- Módl się, aż coś zmieni się w twoim życiu, w twojej rodzinie i w Kościele - zachęcał podczas Mszy św. o. John Bashobora. W pierwszym dniu rekolekcji z charyzmatykiem z Ugandy wzięło udział ponad 1,5 tys. osób. Dziś kolejne spotkanie.
Msza św. zakończyła pierwszy dzień rekolekcji, które 29 i 30 marca odbywają się w bazylice Najświętszego Serca Jezusowego na Pradze. W homilii o. John Bashobora poruszył temat modlitwy.
Zachęcił, by modlić się "do skutku” - swoimi słowami i modlitwą Kościoła, brewiarzem - "aż coś zmieni się w życiu, rodzinie i Kościele”. - Modlitwa brewiarzem nie jest "zarezerwowana” tylko dla duchownych, ale dla każdego człowieka. To modlitwa Kościoła - mówił.
I wyjaśnił: - Wszyscy zmierzamy do komunii z Bogiem, zarówno osoby w związkach małżeńskich, jak i kapłani, biskupi, papież. Wszyscy powołani jesteśmy do czystości serca. Żony i mężowie oddają się całkowicie Bogu w sakramencie małżeństwa. Dzieci są oddane Bogu, gdy łączą się z rodziną.

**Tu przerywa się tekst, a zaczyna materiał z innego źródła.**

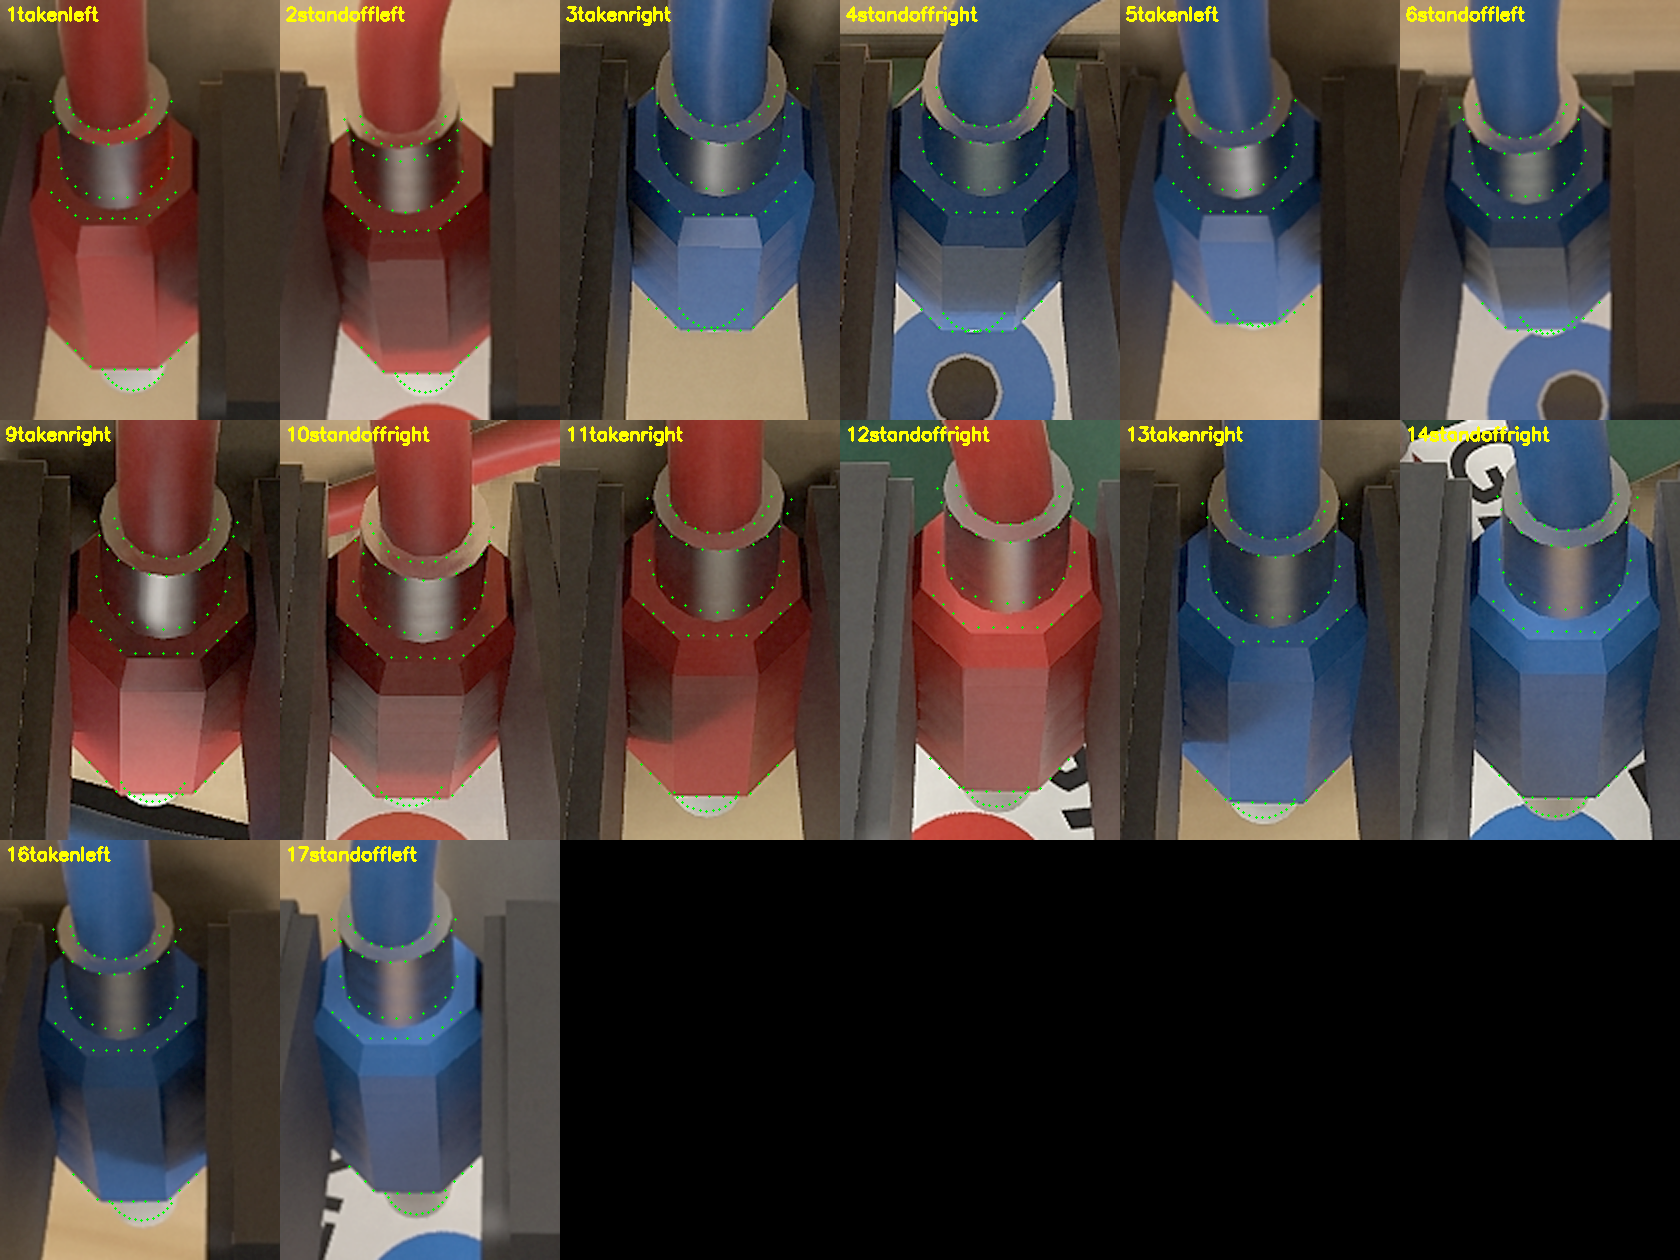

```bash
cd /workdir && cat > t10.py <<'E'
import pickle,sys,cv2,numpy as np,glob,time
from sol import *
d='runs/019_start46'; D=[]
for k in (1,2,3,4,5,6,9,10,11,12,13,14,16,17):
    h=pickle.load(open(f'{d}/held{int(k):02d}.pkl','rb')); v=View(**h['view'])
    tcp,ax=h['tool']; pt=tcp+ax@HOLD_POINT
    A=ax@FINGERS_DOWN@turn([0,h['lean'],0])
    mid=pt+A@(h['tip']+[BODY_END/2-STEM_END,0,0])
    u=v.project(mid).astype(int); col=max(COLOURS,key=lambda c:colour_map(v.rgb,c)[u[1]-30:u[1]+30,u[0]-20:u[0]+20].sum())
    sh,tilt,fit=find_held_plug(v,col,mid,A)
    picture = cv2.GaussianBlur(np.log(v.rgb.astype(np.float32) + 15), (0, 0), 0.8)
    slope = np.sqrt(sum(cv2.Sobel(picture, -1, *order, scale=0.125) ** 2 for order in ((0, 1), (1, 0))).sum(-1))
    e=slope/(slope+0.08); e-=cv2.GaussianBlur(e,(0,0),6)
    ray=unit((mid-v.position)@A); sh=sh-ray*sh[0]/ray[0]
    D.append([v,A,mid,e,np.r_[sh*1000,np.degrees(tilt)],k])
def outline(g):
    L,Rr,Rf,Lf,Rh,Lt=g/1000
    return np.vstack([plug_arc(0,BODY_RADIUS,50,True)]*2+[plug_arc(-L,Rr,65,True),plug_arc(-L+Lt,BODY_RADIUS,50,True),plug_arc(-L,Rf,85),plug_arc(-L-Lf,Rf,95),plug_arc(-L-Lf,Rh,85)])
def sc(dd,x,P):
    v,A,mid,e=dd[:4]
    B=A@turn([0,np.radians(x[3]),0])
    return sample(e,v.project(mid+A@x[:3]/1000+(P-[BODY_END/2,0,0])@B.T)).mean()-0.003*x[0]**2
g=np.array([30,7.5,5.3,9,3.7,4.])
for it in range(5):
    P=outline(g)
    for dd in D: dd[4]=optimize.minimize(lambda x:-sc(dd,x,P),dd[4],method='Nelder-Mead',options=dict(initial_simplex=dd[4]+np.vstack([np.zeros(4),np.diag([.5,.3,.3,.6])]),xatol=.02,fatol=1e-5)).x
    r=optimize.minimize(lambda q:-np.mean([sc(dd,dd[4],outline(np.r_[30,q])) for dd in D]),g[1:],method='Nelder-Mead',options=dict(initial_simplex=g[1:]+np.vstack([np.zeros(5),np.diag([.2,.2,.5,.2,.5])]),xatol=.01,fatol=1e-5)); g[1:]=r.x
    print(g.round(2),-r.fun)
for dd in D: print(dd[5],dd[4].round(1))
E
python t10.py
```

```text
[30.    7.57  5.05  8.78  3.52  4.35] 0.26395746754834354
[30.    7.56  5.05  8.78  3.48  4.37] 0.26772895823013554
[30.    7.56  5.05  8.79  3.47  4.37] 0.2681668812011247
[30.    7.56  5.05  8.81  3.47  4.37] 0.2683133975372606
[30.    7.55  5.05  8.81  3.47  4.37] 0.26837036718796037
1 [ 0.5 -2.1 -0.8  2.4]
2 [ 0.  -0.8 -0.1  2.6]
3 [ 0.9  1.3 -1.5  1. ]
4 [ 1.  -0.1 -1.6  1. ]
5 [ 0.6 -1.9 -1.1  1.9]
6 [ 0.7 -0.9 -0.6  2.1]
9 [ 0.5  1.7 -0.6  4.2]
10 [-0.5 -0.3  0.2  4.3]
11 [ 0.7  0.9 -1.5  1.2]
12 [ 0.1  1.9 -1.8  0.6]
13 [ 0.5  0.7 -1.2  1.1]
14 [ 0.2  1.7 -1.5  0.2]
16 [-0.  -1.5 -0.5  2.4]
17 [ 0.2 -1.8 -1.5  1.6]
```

Nawiązując do Ewangelii o Marii Magdalenie płaczącej nad grobem, kaznodzieja zwrócił uwagę, że Bóg dopuszcza trudne próby w naszym życiu, by przekonać się, czy prawdziwie Go kochamy. - Każdy z nas miał takie próby. Kobiety, ilu mężczyzn "zabrało" wam Jezusa, obiecując swoją miłość, ilu fałszywych proroków było w naszym życiu? - pytał.
Uczestnikom rekolekcji przypomniał, że każdy z nas jest prorokiem posłanym przez Boga, by "podnosić innych, nieść pokrzepienie”. - Za każdym razem, gdy mówisz swojej żonie, że jest "głupia”, kiedy oskarżasz Putina i państwo Islamskie, jesteś w królestwie szatana - mówił. - Mamy modlić się i błogosławić Boga i Jemu powierzać trudne sytuacje, a On będzie je uzdrawiał - dodał.
Zebranych w praskiej bazylice wielokrotnie pytał: "Kogo szukacie?” - przychodząc do Kościoła, idąc do pracy, zawierając małżeństwo?. - Pokładacie ufność w Jezusie czy w kapłanie, który daje wam Jezusa? Od momentu, kiedy na Mszy św. czynisz znak krzyża, wyruszasz w podróż z Bogiem - mówił. I dodał: Jesteście błogosławieni, bo zostaliście poślubieni, zostaliście oblubienicą Chrystusa.
Zachęcił, by wychodząc z kościoła "zabrać ze sobą" Jezusa - do swoich domów, miejsc pracy. - Przychodzicie do kościoła, by stać się Kościołem w swojej rodzinie. To jest wasza misja - powiedział. Nawiązał przy tym do posłannictwa s. Faustyny i szczególnego posłannictwa Polaków do głoszenia Bożego Miłosierdzia.
- Kiedy trwacie na modlitwie, także i wam Jezus będzie się objawiał - mówił kapłan i szczególnie zachęcał kobiety, by prawdę o Zmartwychwstaniu ogłaszały w swoich domach i środowiskach. Wskazał przy tym na Maryję, która nieustannie wsłuchiwała się w słowo Boga.